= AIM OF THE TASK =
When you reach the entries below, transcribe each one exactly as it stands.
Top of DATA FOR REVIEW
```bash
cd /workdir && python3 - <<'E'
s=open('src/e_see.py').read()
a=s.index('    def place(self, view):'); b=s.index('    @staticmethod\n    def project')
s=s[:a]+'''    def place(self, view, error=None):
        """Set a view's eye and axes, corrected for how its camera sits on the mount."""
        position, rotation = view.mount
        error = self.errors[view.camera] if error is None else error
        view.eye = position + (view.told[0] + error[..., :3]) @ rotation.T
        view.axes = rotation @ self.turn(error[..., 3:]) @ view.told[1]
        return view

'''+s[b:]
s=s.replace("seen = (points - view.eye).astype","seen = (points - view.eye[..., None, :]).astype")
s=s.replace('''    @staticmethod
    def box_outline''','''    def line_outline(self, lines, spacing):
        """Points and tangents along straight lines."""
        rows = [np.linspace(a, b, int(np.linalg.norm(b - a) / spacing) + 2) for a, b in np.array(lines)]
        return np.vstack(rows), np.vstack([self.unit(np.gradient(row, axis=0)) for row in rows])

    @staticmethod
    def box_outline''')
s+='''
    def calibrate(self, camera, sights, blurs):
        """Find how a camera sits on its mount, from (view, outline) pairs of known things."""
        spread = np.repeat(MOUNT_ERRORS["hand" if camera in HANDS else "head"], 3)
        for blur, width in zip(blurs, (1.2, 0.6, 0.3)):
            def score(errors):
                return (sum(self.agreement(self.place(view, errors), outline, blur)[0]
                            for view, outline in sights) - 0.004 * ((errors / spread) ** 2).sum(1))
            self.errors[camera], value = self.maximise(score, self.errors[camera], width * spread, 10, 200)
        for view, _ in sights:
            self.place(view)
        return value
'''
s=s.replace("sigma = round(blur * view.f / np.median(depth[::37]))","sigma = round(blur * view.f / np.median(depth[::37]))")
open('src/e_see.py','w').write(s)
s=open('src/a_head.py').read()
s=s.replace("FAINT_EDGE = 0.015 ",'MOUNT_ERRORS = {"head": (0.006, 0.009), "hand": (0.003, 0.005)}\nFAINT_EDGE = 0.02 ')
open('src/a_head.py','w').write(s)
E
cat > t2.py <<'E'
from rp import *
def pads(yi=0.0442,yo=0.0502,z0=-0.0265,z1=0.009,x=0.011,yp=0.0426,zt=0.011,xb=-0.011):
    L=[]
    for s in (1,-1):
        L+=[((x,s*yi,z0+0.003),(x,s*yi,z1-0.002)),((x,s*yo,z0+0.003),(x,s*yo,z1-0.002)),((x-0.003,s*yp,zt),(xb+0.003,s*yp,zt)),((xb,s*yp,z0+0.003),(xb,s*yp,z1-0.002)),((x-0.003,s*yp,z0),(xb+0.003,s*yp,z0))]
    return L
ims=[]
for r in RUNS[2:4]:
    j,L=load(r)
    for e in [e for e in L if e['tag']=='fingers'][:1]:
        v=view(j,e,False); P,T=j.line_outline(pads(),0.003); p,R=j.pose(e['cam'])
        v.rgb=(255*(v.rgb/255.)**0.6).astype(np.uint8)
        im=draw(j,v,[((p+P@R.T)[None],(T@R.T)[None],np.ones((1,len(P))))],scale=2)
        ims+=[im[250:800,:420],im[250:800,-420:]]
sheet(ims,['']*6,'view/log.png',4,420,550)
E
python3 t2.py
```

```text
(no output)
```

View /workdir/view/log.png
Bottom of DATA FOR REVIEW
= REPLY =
```bash
cd /workdir && python3 - <<'E'
s=open('src/e_see.py').read()
a=s.index('    def place(self, view):'); b=s.index('    @staticmethod\n    def project')
s=s[:a]+'''    def place(self, view, error=None):
        """Set a view's eye and axes, corrected for how its camera sits on the mount."""
        position, rotation = view.mount
        error = self.errors[view.camera] if error is None else error
        view.eye = position + (view.told[0] + error[..., :3]) @ rotation.T
        view.axes = rotation @ self.turn(error[..., 3:]) @ view.told[1]
        return view

'''+s[b:]
s=s.replace("seen = (points - view.eye).astype","seen = (points - view.eye[..., None, :]).astype")
s=s.replace('''    @staticmethod
    def box_outline''','''    def line_outline(self, lines, spacing):
        """Points and tangents along straight lines."""
        rows = [np.linspace(a, b, int(np.linalg.norm(b - a) / spacing) + 2) for a, b in np.array(lines)]
        return np.vstack(rows), np.vstack([self.unit(np.gradient(row, axis=0)) for row in rows])

    @staticmethod
    def box_outline''')
s+='''
    def calibrate(self, camera, sights, blurs):
        """Find how a camera sits on its mount, from (view, outline) pairs of known things."""
        spread = np.repeat(MOUNT_ERRORS["hand" if camera in HANDS else "head"], 3)
        for blur, width in zip(blurs, (1.2, 0.6, 0.3)):
            def score(errors):
                return (sum(self.agreement(self.place(view, errors), outline, blur)[0]
                            for view, outline in sights) - 0.004 * ((errors / spread) ** 2).sum(1))
            self.errors[camera], value = self.maximise(score, self.errors[camera], width * spread, 10, 200)
        for view, _ in sights:
            self.place(view)
        return value
'''
s=s.replace("sigma = round(blur * view.f / np.median(depth[::37]))","sigma = round(blur * view.f / np.median(depth[::37]))")
open('src/e_see.py','w').write(s)
s=open('src/a_head.py').read()
s=s.replace("FAINT_EDGE = 0.015 ",'MOUNT_ERRORS = {"head": (0.006, 0.009), "hand": (0.003, 0.005)}\nFAINT_EDGE = 0.02 ')
open('src/a_head.py','w').write(s)
E
cat > t2.py <<'E'
from rp import *
def pads(yi=0.0442,yo=0.0502,z0=-0.0265,z1=0.009,x=0.011,yp=0.0426,zt=0.011,xb=-0.011):
    L=[]
    for s in (1,-1):
        L+=[((x,s*yi,z0+0.003),(x,s*yi,z1-0.002)),((x,s*yo,z0+0.003),(x,s*yo,z1-0.002)),((x-0.003,s*yp,zt),(xb+0.003,s*yp,zt)),((xb,s*yp,z0+0.003),(xb,s*yp,z1-0.002)),((x-0.003,s*yp,z0),(xb+0.003,s*yp,z0))]
    return L
ims=[]
for r in RUNS[2:4]:
    j,L=load(r)
    for e in [e for e in L if e['tag']=='fingers'][:1]:
        v=view(j,e,False); P,T=j.line_outline(pads(),0.003); p,R=j.pose(e['cam'])
        v.rgb=(255*(v.rgb/255.)**0.6).astype(np.uint8)
        im=draw(j,v,[((p+P@R.T)[None],(T@R.T)[None],np.ones((1,len(P))))],scale=2)
        ims+=[im[250:800,:420],im[250:800,-420:]]
sheet(ims,['']*6,'view/log.png',4,420,550)
E
python3 t2.py
```

```text
(no output)
```

View /workdir/view/log.png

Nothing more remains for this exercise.